Le Quang T, Gungor A C, Vasyukov D, Hoffmann J, Smajic J, Zeier M
RF and Microwave Laboratory of the Federal Institute of Metrology METAS of Switzerland, 3003 Bern-Wabern, Switzerland.
Institute of Electromagnetic Fields (IEF), ETH Zurich, 8092 Zurich, Switzerland.
Rev Sci Instrum. 2021 Feb 1;92(2):023705. doi: 10.1063/5.0032129.

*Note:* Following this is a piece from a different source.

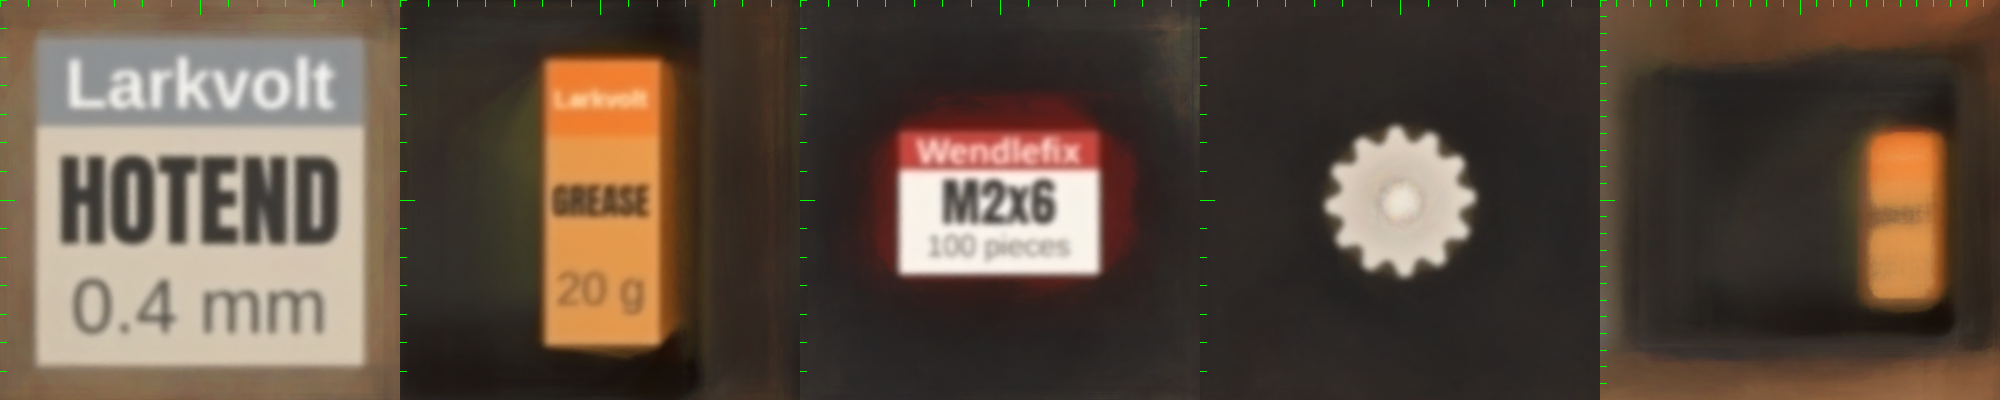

We present in this paper a new design of a capacitive calibration kit for scanning microwave microscopy (SMM). As demonstrated by finite element modelings, the produced devices are highly independent of material parameters due to their lateral configuration. The fabrication of these gold-based structures is realized by using well established clean-room techniques. SMM measurements are performed under different conditions, and all capacitive structures exhibit a strong contrast with respect to the non-capacitive background. The obtained experimental data are employed to calibrate the used SMM tips and to extract the capacitance of produced devices following a method based on the short-open-load calibration algorithm for one-port vector network analyzers. The comparison of experimental capacitance and nominal values provided by our models proves the applicability of the used calibration approach for a wide frequency range.
我们在本文中展示了一种用于扫描微波显微镜(SMM)的电容校准套件的新设计。如有限元建模所示,由于其横向配置,所制造的器件高度独立于材料参数。这些基于金的结构的制造是通过使用成熟的洁净室技术实现的。在不同条件下进行SMM测量,并且所有电容结构相对于非电容背景都表现出强烈的对比度。获得的实验数据用于校准所使用的SMM尖端,并按照基于单端口矢量网络分析仪的短路 - 开路 - 负载校准算法的方法提取所制造器件的电容。我们模型提供的实验电容与标称值的比较证明了所使用的校准方法在很宽频率范围内的适用性。